The World Bank published a new Business Ready report. According to the report 2024—Economies do better at enacting regulations to improve the national business climate than they do in providing the public services needed to secure actual progress.
The documnet reads that Rwanda, Georgia, Colombia are the countries that do well in various areas such as the quality of regulations, strength of public services, and overall efficiency of the system.
The inaugural 2024 report, which assesses the business climate in 50 economies, provides an extensive dataset – 1200 indicators per economy – to identify specific areas where there is room for improvement and motivate reforms. Coverage will increase over the next three years to reach about 180 economies in 2026, providing a full global benchmark.
Nearly all 50 economies assessed this year perform better on their regulatory framework than they do on the public services they provide to ease compliance by businesses. Such implementation gaps keep businesses, workers, and society as a whole from reaping the full benefits of a healthy business climate.

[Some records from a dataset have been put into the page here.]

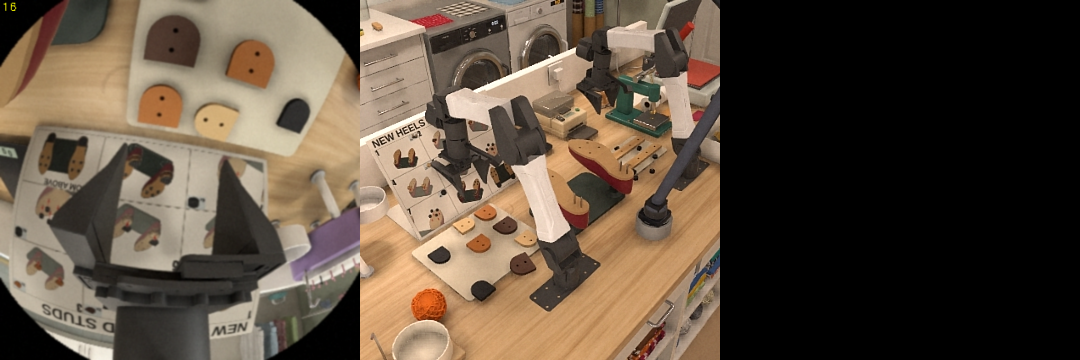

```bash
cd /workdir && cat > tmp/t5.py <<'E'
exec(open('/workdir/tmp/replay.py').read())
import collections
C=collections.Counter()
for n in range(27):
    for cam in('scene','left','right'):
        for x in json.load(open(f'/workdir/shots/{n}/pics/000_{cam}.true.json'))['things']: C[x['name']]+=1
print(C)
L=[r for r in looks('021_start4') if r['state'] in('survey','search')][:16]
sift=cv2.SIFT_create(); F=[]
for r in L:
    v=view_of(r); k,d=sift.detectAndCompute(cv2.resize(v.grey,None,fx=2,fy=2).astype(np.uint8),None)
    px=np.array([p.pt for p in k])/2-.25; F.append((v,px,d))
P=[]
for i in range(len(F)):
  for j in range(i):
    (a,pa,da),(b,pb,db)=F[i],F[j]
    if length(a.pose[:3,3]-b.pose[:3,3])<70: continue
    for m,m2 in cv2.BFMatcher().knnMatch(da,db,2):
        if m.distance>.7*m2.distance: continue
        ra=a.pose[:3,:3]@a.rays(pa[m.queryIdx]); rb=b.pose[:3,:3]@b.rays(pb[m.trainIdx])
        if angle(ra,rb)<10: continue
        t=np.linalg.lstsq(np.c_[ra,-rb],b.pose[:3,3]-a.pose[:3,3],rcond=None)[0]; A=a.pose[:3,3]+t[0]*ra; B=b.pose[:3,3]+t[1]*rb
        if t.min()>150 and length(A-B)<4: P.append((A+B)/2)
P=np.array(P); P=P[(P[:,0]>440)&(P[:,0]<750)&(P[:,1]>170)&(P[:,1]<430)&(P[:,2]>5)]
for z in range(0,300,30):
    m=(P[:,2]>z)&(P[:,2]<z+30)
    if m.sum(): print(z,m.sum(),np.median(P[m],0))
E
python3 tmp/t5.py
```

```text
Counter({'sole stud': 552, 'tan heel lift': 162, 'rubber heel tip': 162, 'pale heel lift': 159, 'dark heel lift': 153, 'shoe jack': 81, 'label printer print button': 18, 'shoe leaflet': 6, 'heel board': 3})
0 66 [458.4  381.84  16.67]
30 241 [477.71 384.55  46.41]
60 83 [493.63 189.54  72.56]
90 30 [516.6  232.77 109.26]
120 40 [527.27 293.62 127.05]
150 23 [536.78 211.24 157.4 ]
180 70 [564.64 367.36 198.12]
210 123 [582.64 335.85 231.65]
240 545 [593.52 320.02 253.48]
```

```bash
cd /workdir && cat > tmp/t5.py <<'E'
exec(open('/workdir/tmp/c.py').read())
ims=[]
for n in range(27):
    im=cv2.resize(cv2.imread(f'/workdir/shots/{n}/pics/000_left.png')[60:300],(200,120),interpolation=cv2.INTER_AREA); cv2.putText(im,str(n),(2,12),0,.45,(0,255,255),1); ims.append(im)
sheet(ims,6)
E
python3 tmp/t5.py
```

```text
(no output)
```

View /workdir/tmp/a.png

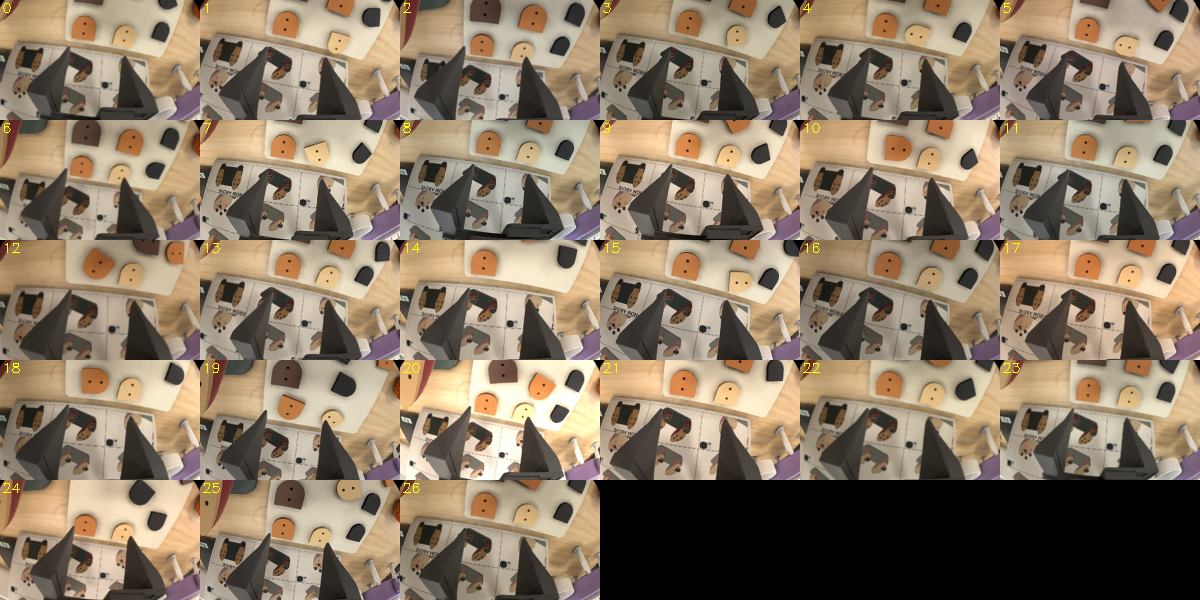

On a scale of 0 to 100, economies score an average of 65.5 for the quality of their regulatory framework—meaning, on average, economies are nearly two-thirds of the way to being business-ready in this category. But they score just 49.7 for their public services, indicating they are only half as ready as they ought to be. This gap exists across all income levels and all regions, although it’s smallest in high- income economies and greatest in Sub-Saharan Africa and the Middle East and Northern Africa.
“With economic growth being slowed by demography, debt, and discord, progress will come only through the ingenuity of private enterprise,” said Indermit Gill, the World Bank Group’s Chief Economist and Senior Vice President for Development Economics. “That depends on conducive conditions—an investment climate that facilitates the economic miracles that entrepreneurs make when they are given half a chance, miracles that are badly needed today. Business Ready gives governments the intelligence they need to create conditions that allow businesses to build prosperity for their shareholders, consumers and workers while treading lightly on the planet.”
Business Ready, the successor of the Doing Business project, reflects a more balanced and transparent approach toward evaluating a country’s business and investment climate. This approach has been shaped by recommendations from experts from within and outside the World Bank Group, including governments, the private sector, civil-society organizations, and academic researchers.
Across the world, the private sector is a powerful force for economic growth—but it needs the right environment to thrive. Business Ready assesses not only the regulatory burden that firms face in the course of entering the market, innovating, and expanding their operations—how long it takes to start a business, for example—but also the quality of regulations. Do labor regulations, for example, include requirements for workplace safety? Do start-up regulations require that the identity of entrepreneurs be verified? Beyond accounting for business regulations, Business Ready evaluates the public services needed to implement them. Do governments make it easy for businesses to pay taxes by setting up online and interconnected facilities? Do they provide public databases that support transparency and make it easy for good businesses to obtain credit?
Business Ready also measures the actual conditions that businesses face in practice. These conditions vary greatly among the 50 economies assessed this year. It takes anywhere from three days to 80 days for a domestic firm to be registered—and up to 106 days for a foreign firm. Firms face an average of four electrical outages per month, although the number can be as high as 22. On average, it takes slightly more than two years for a business dispute to be resolved in court, although the duration can be as long as 5 years or as little as 105 days.
Comparable data of this breadth and quality allows businesses to make key decisions on how and where to operate. It enables governments to better calibrate the exact policy settings needed for the type of private sector development that enables businesses, workers, and society to thrive.
“Richer economies do tend to be more business-ready, but economies need not be rich to have a good business environment,” said Norman Loayza, Director of the World Bank’s Indicators Group, which leads the Business Ready project. “Our analysis finds that low- and middle-income economies can also achieve a strong business-enabling climate. Rwanda, Georgia, Colombia, Viet Nam, and Nepal, for example, do well in various areas such as the quality of regulations, strength of public services, and overall efficiency of the system.”